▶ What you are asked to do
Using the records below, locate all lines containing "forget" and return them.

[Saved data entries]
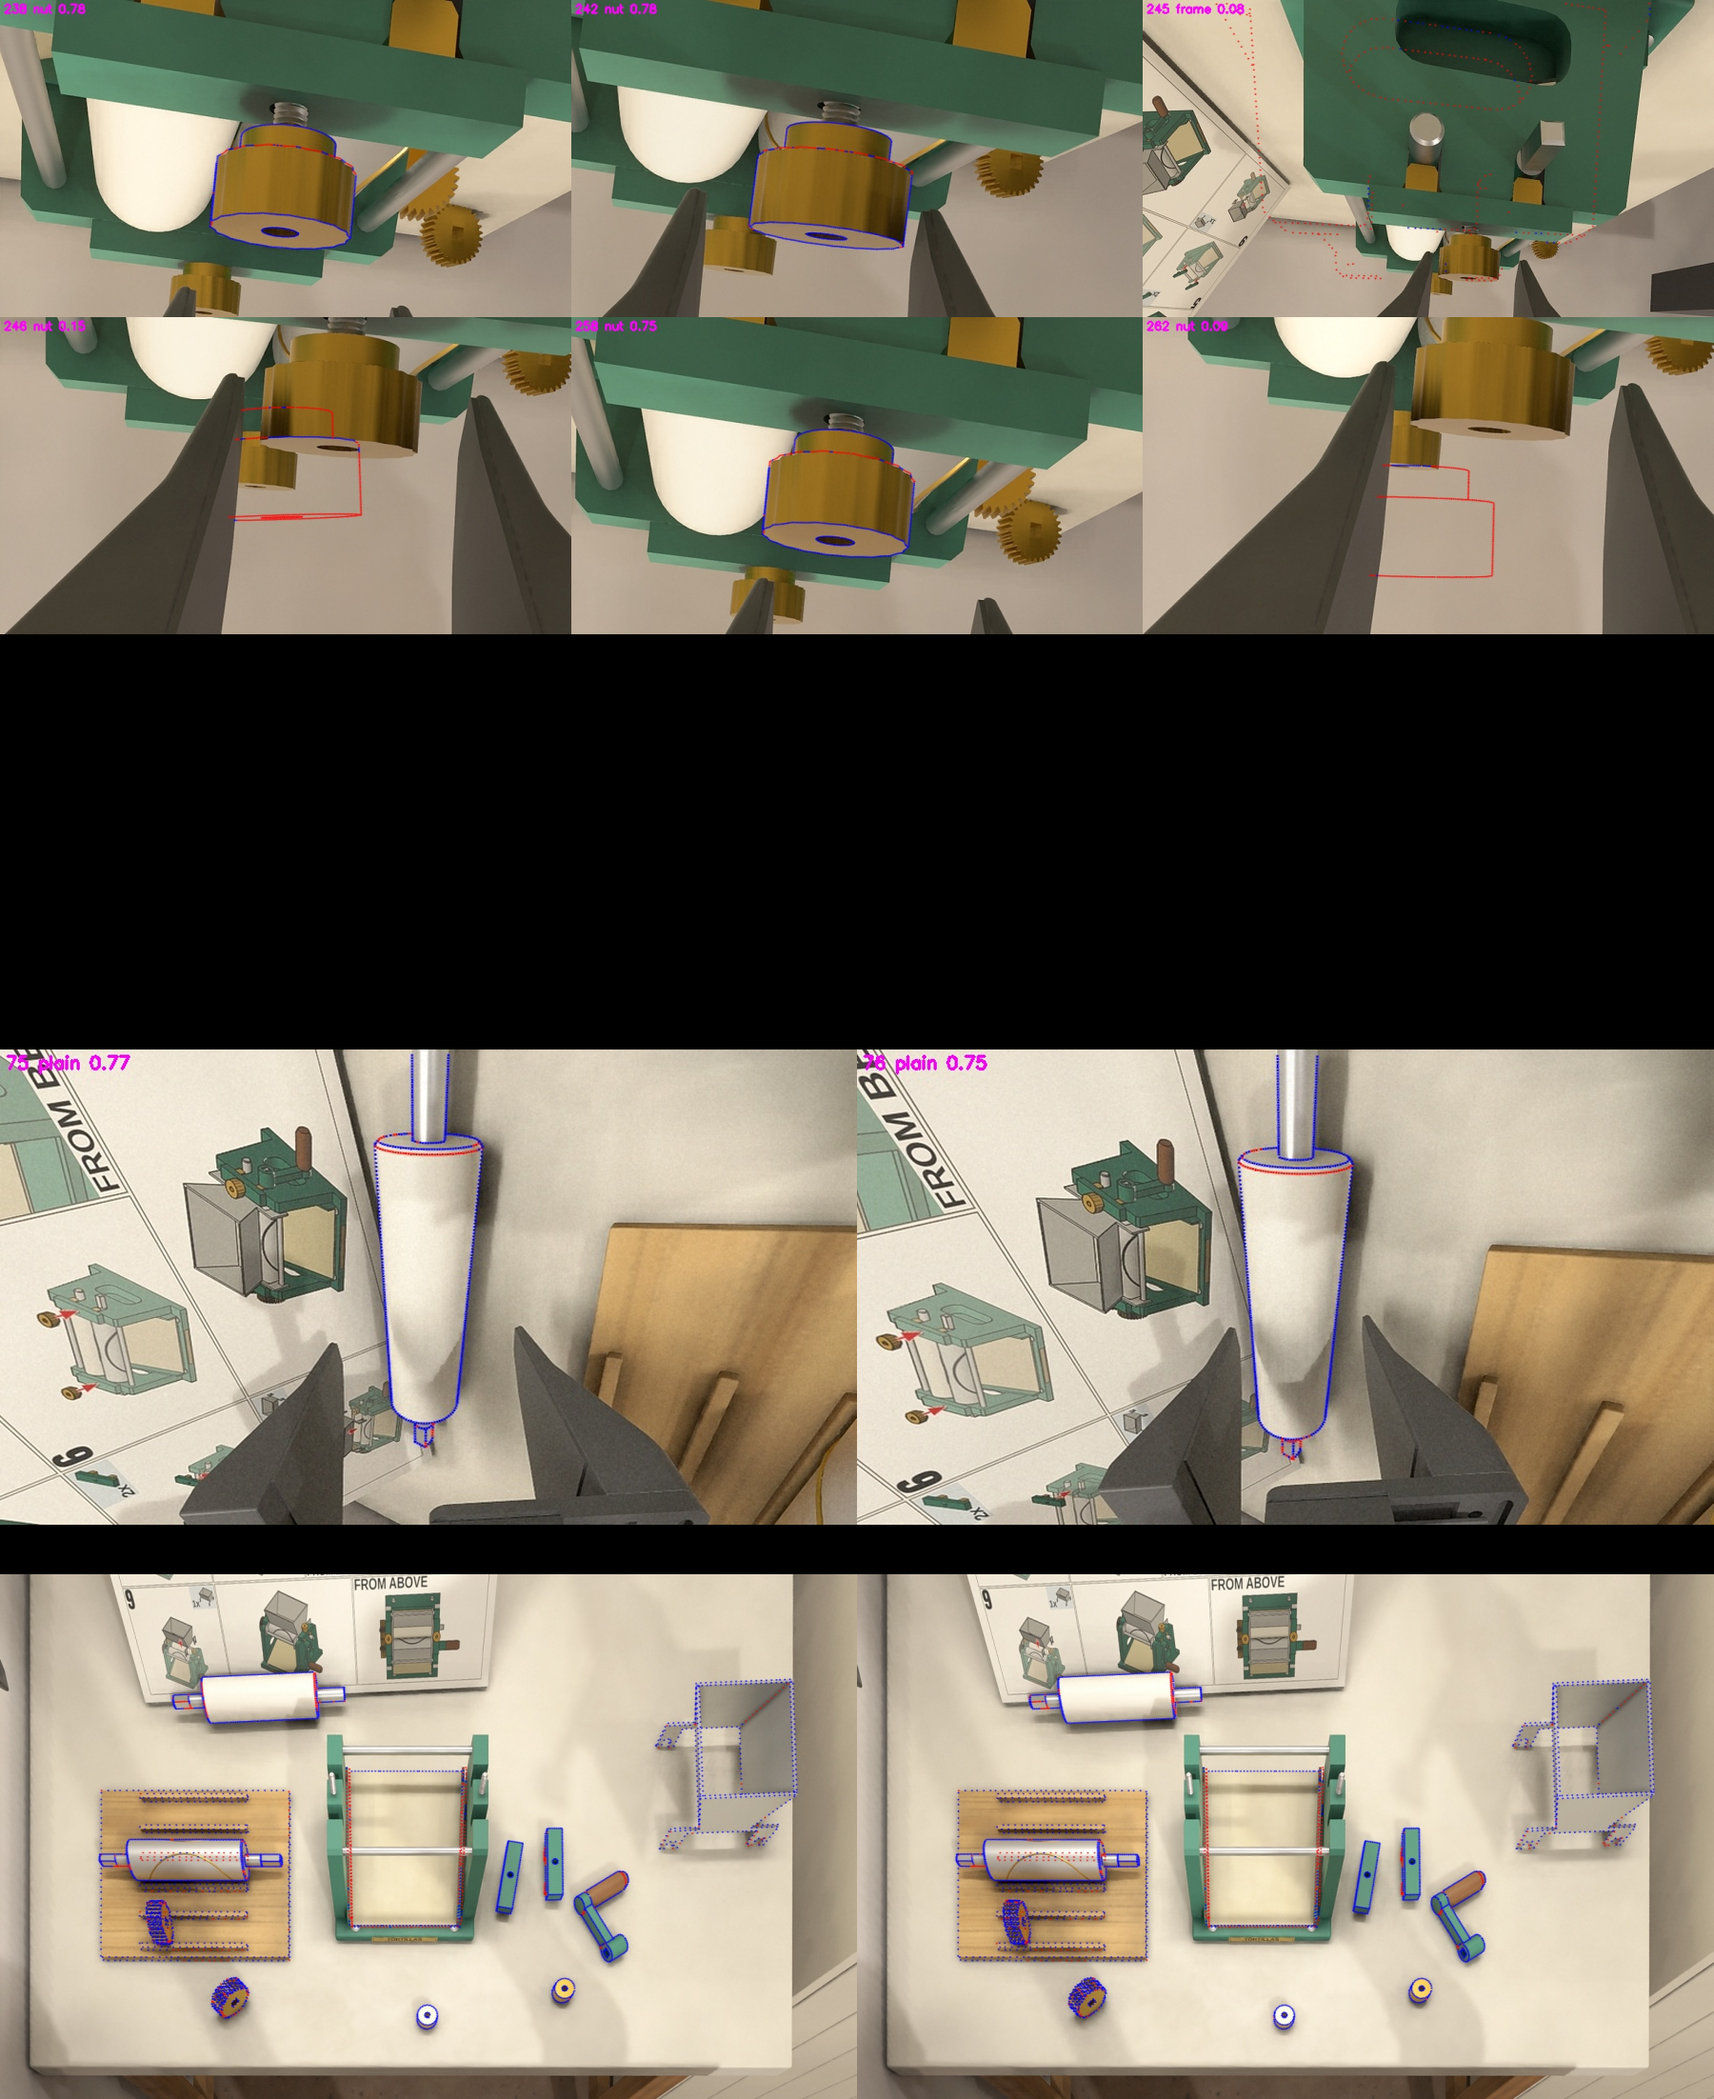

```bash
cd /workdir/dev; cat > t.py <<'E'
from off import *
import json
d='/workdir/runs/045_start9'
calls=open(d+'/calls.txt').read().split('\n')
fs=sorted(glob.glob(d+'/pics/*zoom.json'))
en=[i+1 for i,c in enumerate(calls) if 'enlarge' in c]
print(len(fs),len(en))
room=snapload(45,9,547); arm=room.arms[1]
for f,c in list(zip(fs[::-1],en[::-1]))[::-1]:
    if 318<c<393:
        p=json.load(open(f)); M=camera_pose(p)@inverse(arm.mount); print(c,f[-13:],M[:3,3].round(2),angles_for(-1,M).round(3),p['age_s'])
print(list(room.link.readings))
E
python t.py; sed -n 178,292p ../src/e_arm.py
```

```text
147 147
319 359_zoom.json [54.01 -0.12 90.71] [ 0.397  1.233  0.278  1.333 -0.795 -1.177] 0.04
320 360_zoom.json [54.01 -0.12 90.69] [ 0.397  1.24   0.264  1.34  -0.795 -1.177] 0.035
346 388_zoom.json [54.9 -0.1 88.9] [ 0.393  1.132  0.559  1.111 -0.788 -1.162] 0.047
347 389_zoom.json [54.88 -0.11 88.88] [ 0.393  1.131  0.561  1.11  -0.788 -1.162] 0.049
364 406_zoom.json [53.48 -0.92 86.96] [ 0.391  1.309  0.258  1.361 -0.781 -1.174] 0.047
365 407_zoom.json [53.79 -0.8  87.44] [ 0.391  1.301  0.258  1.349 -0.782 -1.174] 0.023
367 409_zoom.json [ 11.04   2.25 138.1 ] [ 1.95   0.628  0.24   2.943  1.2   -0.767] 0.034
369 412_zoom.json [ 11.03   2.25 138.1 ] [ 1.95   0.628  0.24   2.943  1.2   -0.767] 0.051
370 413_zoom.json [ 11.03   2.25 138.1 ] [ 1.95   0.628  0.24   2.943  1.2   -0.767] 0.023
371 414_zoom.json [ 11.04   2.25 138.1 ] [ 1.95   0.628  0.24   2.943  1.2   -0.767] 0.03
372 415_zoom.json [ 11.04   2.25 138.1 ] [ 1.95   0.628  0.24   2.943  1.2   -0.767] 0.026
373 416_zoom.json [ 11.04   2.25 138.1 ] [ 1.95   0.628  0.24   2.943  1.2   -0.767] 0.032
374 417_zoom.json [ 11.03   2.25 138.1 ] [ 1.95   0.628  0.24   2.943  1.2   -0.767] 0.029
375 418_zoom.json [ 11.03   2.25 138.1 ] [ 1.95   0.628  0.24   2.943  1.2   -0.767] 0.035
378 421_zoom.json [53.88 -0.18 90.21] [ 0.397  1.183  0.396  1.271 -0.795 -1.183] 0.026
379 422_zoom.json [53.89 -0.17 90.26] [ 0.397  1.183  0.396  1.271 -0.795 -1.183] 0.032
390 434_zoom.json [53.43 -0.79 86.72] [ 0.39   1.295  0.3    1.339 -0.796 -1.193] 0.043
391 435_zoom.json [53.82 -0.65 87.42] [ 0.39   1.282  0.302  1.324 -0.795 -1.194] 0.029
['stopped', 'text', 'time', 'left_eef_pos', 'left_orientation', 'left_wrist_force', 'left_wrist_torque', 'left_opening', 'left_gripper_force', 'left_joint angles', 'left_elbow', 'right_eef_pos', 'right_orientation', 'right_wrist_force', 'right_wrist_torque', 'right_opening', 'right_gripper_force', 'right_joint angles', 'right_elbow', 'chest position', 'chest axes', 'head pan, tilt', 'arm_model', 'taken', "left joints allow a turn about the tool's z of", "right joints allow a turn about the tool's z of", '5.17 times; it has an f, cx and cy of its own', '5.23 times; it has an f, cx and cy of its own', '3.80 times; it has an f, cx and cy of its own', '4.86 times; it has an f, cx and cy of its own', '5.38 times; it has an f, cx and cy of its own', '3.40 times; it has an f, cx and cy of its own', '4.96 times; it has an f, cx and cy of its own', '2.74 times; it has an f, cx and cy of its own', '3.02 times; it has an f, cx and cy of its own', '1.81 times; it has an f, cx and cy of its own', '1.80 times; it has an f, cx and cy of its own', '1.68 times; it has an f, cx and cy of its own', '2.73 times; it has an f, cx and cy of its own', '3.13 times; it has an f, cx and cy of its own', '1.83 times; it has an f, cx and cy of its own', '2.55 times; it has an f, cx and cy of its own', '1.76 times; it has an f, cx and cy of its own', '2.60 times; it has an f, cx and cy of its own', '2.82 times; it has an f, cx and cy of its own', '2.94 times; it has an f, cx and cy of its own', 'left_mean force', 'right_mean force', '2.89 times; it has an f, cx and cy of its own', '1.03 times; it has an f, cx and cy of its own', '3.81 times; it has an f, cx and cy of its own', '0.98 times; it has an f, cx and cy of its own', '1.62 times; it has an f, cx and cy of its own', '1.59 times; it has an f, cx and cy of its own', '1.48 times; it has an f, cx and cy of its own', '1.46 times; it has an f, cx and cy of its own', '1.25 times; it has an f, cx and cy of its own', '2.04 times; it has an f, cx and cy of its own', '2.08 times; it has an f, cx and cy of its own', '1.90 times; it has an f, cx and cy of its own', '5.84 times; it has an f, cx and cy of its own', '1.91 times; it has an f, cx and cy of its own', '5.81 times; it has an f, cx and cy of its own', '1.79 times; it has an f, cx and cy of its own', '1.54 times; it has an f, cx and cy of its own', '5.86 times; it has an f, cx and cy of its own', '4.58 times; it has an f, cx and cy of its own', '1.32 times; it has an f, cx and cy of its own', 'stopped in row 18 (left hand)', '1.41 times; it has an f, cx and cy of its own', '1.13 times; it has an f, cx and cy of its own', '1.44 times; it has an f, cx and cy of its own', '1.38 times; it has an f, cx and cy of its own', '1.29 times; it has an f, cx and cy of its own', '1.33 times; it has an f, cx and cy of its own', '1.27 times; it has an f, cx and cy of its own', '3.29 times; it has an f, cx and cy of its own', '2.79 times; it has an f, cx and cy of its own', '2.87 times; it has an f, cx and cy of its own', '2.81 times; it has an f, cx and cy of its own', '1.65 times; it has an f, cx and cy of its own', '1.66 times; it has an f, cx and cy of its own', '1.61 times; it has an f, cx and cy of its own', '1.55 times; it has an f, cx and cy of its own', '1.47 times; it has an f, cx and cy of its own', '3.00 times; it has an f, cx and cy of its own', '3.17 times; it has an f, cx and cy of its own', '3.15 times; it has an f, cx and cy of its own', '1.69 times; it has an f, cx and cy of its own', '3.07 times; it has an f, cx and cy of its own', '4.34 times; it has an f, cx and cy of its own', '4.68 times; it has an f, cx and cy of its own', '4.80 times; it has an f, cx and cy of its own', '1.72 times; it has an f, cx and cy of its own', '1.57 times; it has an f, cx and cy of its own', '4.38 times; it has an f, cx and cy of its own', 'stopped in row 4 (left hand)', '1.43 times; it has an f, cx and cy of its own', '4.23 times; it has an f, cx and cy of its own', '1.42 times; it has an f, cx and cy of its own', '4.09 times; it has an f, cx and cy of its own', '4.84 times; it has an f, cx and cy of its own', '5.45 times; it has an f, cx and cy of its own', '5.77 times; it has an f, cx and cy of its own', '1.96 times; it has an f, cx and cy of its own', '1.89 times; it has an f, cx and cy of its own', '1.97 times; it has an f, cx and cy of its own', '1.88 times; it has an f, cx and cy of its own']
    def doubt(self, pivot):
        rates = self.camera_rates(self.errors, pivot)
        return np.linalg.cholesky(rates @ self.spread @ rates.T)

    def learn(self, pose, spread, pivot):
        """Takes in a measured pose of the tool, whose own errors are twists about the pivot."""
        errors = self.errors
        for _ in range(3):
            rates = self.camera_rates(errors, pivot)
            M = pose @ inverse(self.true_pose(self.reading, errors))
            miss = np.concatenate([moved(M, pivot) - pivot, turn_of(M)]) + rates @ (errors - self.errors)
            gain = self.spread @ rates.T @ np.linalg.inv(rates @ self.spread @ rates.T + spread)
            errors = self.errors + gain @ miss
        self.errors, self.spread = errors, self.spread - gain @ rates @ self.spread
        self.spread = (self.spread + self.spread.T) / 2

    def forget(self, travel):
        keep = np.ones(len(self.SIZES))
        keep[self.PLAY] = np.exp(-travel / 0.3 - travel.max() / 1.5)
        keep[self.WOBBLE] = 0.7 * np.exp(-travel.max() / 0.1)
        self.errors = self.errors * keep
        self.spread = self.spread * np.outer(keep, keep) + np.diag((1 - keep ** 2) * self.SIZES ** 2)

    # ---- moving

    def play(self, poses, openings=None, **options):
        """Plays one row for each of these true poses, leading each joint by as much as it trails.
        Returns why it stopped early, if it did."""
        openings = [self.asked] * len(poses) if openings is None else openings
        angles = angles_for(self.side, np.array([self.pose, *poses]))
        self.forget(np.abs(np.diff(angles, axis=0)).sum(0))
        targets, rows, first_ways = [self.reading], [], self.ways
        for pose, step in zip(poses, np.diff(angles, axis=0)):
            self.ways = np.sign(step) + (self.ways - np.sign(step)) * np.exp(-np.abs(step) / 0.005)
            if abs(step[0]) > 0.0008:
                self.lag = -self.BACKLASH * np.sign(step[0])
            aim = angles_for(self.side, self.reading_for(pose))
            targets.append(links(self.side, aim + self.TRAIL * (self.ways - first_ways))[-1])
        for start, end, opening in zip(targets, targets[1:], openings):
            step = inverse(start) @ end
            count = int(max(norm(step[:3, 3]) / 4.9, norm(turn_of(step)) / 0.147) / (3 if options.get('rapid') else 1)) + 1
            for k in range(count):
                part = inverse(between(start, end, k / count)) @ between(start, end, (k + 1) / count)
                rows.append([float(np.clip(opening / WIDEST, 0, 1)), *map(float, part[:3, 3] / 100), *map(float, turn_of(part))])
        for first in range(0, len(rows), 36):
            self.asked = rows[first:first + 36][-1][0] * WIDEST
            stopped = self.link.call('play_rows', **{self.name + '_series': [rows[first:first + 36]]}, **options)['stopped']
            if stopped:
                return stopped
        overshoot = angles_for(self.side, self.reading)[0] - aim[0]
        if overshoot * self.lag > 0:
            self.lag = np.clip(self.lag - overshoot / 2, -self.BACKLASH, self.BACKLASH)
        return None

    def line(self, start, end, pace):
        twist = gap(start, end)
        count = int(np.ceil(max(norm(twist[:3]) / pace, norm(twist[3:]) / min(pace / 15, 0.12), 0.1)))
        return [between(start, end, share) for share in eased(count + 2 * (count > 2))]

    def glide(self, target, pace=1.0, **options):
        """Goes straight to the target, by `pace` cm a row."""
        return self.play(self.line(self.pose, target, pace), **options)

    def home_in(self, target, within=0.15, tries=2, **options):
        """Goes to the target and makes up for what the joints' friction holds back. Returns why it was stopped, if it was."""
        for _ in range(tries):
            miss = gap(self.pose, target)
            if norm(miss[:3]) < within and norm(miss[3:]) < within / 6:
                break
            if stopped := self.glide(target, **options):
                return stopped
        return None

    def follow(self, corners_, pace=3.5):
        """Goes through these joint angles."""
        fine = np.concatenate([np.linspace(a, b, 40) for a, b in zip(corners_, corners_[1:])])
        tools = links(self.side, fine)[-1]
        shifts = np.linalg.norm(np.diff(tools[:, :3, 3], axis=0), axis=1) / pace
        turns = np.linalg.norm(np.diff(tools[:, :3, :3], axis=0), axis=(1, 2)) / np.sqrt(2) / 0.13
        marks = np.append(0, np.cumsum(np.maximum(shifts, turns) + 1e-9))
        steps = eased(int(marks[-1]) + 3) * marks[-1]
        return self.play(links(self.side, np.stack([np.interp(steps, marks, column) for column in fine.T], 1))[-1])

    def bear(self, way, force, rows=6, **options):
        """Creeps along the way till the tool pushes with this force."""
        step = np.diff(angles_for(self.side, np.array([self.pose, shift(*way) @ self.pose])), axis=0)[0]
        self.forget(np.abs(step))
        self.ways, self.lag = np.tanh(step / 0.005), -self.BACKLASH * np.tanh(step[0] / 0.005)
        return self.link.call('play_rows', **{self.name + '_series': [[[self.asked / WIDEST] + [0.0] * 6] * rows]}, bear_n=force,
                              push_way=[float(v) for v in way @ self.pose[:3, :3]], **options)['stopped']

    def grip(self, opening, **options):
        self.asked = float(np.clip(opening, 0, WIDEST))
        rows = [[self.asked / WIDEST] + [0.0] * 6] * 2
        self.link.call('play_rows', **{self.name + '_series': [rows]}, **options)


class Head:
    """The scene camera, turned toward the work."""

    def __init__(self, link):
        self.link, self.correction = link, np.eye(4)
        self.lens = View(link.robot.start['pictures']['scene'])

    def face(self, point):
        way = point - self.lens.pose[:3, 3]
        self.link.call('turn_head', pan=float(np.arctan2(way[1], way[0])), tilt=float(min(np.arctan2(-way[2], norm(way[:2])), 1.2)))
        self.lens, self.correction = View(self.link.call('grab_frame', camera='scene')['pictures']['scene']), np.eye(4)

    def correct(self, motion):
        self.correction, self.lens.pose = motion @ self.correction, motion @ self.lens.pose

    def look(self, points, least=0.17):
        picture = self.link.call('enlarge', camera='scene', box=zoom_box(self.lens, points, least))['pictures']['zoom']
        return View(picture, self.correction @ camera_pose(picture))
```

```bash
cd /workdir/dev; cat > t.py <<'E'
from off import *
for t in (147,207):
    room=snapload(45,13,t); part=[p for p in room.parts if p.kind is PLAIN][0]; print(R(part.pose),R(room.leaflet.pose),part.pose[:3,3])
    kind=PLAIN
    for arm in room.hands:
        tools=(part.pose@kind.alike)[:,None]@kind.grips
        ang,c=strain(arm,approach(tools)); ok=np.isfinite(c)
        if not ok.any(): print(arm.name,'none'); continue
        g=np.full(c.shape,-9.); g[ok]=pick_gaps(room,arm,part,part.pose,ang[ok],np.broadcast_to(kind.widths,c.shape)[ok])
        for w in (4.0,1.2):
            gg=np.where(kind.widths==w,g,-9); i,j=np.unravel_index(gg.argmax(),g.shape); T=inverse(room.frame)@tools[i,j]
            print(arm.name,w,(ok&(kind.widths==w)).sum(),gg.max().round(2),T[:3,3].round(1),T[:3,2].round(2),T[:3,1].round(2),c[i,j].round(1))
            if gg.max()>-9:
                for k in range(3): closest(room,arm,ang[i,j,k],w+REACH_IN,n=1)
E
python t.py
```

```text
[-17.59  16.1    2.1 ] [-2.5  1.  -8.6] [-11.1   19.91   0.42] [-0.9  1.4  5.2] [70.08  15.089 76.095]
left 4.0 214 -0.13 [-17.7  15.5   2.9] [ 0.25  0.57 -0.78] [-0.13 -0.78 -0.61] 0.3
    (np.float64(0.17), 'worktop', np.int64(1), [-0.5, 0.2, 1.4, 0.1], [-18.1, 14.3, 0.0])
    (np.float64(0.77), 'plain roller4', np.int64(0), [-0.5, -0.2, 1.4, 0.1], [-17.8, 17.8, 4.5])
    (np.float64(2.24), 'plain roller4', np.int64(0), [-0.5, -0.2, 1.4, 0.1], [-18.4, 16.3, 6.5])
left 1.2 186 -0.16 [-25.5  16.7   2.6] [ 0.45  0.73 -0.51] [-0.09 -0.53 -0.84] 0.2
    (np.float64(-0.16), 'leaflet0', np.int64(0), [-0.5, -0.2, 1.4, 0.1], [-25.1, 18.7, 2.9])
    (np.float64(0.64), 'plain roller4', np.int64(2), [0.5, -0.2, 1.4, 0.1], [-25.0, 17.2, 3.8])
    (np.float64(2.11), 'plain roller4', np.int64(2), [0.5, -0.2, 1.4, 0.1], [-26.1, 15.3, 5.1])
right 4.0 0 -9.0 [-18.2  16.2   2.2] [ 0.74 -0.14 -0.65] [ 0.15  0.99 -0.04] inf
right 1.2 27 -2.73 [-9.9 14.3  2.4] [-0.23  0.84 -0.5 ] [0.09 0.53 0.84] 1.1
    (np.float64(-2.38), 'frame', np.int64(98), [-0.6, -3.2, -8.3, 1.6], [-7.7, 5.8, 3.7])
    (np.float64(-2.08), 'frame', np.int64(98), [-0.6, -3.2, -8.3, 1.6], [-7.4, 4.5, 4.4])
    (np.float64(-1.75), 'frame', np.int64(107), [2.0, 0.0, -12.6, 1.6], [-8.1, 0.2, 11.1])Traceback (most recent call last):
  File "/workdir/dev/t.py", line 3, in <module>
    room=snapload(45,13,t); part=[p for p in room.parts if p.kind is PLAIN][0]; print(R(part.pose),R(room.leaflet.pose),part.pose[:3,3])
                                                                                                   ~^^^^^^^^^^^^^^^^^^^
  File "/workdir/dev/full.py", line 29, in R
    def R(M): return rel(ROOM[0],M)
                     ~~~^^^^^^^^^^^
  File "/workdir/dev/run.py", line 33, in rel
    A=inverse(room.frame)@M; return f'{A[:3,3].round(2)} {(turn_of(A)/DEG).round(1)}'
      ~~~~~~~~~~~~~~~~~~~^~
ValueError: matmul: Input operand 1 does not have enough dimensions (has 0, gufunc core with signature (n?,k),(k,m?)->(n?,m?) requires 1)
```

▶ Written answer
    def forget(self, travel):
        self.forget(np.abs(np.diff(angles, axis=0)).sum(0))
        self.forget(np.abs(step))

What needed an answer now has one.